2.1. Study design and data sources

We conducted a retrospective population-based cohort study for the period 31 July 2021 to 30 January 2022 including all individuals aged 18 to 66 years old, who were registered as living in Norway with a valid national identity number. We obtained data from the Norwegian national preparedness registry for COVID-19 (Beredt-C19) and linked individual-level data from central health registries, national clinical registries, and other national administrative registries, using the national identification number. This dataset covers all residents in Norway and includes data on all SARS-CoV-2 PCR positive cases, and COVID-19 vaccinations. Individual-level data used for this study included age (in years), sex, county of residence (12 levels), dates of vaccination, underlying comorbidities (three levels), crowded living conditions (two levels), and sampling. In this dataset HCW (including their specific type of workplace and position) were identified by selecting individuals registered as a HCW on 1 January 2021 in the State Register of Employers and Employees. Further details on data sources and definitions are provided in the supplementary section 1. For estimates of the general population presented here, we excluded the individuals defined as HCW as described above. We extracted data from the registries on 6 September 2022.
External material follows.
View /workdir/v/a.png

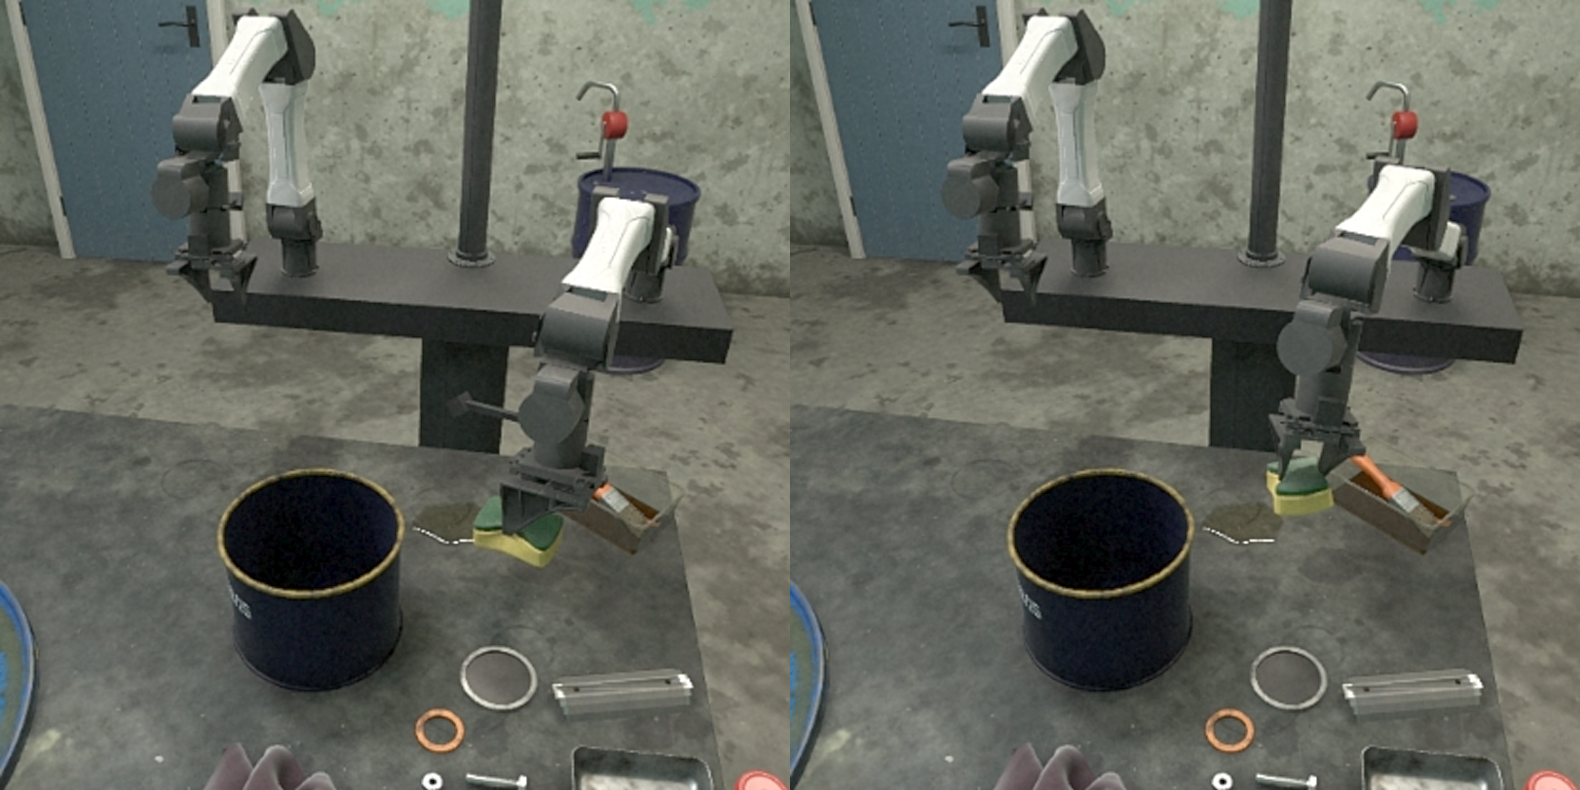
To eliminate non-standard vaccination histories, we excluded individuals with more than three doses before the end of the study period and excluded individuals for which the interval between first and second dose was shorter than the recommended minimum intervals and censored those with a third dose registered before the recommended 120 days of the second dose. Based on the vaccine type given as the first dose, 19 days was the recommended minimum interval between first and second dose for Comirnaty, 22 days for Spikevax, and 21 days for Vaxzevria. We only included individuals who had received Comirnaty, Spikevax or Vaxzevria (including heterologous regiments), which were part of the Norwegian vaccination programme.

2.2. Definitions

SARS-CoV-2 infection: We defined SARS-CoV-2 infection as a positive SARS-CoV-2 PCR test reported to the Norwegian Surveillance System for Communicable Diseases (MSIS) registry. We use testing date as time of infection (positive PCR test) and included only the first SARS-CoV-2-infection per individual, to reduce biases related to natural immunization. Both symptomatic and asymptomatic reported cases have been included as it is not possible to distinguish between these in MSIS.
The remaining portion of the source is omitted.